By Frank Blechman
With the Nats going to the World Series, baseball has gotten much more interesting to folks here in the DC area who previously dismissed the sport as too antique, too slow, too confusing to be worthy of attention.
I want to suggest that the endurance of this activity is rooted in something much deeper than winning or losing, infinite statistics, and trading cards. We should all pay attention to the fine points of the game because, in fact, LIFE IMITATES BASEBALL. The principles of the game are applicable everywhere, across ages, cultures, religions, and places. For example:
- Keep your eye on the ball. In our time filled with distractions, this one is more important than ever. Yet there is always something (if it’s not one thing, it’s something else) that marks the center of activity. Pay attention and you can make effective decisions. Don’t do this and an event will be endless, surprising, and beyond control.
- It’s a long season; you don’t win them all. The old perfessor, Casey Stengel, famously said, “The worst teams in baseball win 60 games a year. The best teams in baseball lose 60 games in a season. The difference between the best and worst is what they do in the other 42.” At the more personal level, a batter who gets a hit 20% of the time (bats .200) won’t stay around in the major leagues for long unless he contributes mightily to the team in some other way (defense, pitching). A batter who gets hits 25% of the time is OK. A batter who hits 30% of the time is an all-star. And a batter who gets hits 35% of the time is a hall-of-famer. The differences between good and great are incremental and small, but they add up over the course of a long season. And, with hard work, small improvements can be made year to year. No one “good” or “bad” performance can make or break a career. Keep going.
- The infamous infield fly rule. Any competition can be gamed. That is, a competitor will look for and find loopholes that allow him or her to take unfair advantage of a certain situation. (Generally, a fly ball forces base-runners to stay tagged on base until the ball is caught and the hitter is out. The infield fly rule says that in the event of a short fly ball/popup, the officials can invoke this rule, declaring that the batter is automatically out; runners on base can advance at their own risk.
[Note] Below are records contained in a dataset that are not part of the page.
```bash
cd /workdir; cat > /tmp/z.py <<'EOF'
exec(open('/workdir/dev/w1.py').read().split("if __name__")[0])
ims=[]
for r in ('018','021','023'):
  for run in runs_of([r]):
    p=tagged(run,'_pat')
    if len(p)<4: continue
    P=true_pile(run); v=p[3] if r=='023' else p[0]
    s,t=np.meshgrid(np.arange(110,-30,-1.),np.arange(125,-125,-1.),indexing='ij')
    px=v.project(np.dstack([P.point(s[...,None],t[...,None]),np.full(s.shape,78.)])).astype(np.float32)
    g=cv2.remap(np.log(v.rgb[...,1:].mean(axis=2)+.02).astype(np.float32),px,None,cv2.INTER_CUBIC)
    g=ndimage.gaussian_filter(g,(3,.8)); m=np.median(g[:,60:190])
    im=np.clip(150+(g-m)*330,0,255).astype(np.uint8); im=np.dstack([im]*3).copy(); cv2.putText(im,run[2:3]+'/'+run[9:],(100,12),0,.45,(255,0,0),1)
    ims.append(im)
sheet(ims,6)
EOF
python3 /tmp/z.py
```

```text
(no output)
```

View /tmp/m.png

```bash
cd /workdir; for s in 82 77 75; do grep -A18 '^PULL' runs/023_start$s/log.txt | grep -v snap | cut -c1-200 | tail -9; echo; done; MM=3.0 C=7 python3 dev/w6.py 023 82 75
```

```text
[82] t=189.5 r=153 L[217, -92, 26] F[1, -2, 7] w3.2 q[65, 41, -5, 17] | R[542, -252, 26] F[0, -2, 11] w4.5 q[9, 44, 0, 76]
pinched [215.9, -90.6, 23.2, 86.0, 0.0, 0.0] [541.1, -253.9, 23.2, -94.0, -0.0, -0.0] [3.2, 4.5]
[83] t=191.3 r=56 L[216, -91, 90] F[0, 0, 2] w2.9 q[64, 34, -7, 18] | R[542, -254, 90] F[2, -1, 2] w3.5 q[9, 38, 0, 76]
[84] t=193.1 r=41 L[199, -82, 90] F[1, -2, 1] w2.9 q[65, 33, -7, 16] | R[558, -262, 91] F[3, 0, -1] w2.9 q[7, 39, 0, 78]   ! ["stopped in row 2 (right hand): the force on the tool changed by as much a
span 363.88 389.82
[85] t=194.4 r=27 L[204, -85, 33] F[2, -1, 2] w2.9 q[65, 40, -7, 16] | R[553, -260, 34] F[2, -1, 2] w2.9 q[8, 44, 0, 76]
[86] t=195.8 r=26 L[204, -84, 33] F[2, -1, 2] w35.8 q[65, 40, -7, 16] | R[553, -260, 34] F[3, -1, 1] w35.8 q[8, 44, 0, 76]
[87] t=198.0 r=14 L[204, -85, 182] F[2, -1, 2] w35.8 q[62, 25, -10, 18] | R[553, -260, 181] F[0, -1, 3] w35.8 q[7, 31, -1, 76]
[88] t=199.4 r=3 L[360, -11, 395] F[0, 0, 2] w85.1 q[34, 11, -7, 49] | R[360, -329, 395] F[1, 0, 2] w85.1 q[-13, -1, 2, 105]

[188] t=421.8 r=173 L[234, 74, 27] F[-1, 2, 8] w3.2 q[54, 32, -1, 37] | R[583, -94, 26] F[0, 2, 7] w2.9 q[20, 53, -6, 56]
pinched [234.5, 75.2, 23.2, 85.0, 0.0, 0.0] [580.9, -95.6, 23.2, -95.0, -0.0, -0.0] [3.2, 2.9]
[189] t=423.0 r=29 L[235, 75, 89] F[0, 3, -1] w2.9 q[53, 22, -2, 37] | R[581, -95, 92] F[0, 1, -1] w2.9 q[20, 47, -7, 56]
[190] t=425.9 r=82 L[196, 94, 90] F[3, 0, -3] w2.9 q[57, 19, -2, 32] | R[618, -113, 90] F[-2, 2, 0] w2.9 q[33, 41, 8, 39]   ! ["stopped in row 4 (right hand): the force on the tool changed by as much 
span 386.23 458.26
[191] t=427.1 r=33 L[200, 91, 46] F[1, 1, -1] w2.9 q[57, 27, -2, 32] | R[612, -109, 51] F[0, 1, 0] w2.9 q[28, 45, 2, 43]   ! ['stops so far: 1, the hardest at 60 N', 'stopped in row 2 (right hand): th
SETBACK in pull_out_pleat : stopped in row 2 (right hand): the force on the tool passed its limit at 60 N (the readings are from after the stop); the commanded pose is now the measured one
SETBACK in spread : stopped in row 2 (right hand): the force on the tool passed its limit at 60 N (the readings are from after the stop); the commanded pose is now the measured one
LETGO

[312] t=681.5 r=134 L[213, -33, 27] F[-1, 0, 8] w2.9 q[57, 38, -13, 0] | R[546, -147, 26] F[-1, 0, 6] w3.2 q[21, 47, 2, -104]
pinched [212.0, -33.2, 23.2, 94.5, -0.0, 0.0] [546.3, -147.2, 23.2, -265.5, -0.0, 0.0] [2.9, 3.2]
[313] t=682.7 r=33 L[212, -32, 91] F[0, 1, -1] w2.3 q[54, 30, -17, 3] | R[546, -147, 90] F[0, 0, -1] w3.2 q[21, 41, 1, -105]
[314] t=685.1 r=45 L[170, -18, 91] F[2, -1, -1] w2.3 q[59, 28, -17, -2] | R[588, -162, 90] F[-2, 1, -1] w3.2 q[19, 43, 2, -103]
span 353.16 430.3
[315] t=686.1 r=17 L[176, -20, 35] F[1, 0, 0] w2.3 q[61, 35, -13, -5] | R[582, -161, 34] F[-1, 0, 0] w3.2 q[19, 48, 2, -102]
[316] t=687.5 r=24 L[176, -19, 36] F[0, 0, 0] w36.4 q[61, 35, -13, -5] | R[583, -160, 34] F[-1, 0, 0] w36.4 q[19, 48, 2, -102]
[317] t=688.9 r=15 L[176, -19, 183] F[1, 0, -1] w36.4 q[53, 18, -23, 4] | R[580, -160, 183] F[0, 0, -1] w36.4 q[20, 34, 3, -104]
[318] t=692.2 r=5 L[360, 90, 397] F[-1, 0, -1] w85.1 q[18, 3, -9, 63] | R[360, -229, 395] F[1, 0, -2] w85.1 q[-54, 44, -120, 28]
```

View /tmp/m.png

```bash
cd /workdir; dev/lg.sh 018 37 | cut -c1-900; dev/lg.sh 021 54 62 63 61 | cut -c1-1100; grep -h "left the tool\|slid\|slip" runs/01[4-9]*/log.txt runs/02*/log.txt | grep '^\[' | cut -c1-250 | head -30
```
This prevents the fielder from intentionally dropping the ball, forcing runners to run and creating the likelihood of a double or triple play.) A fair competition will use rules to try to minimize the ability of anyone to take advantage of certain circumstances.
- Take what the game gives you; adjust. In baseball, you can’t succeed because you do one thing well. The other team will figure out what you do and make it impossible. If you can hit the high fastball, you will never see one. You have to adapt to what the situation calls for and what it gives you. Adjust to survive. That’s a lesson for life that takes a while to understand and apply.
- Baseball is chess (or) timing. Some people say the game is slow, but that is because there is so much strategy going on. Hitting a round ball with a round bat requires exquisite timing. A fraction of an inch low and the hit is a pop-up. A fraction of an inch high and the hit is ground ball (out). The batter is trying to guess the next pitch to get the timing right. The pitcher is all about destroying that timing with deception and a variety of pitches. While you have to stay in the moment, you also have to look ahead. A great play is one that is right for now and sets up something in the future. The manager has to think about the current situation (Who’s on base? How many outs? What’s the score?) and the long term (Who’s coming up next, and after that? If I put in a pinch hitter, are we giving up defense? Who’s left in the bullpen?) In life, “How do I balance now with then?” is always the question.
As usual, Yogi Berra may have said it best: If you don’t know where you are going, you may wind up somewhere else.
Baseball is fun. But its lessons are serious. Life really does imitate baseball.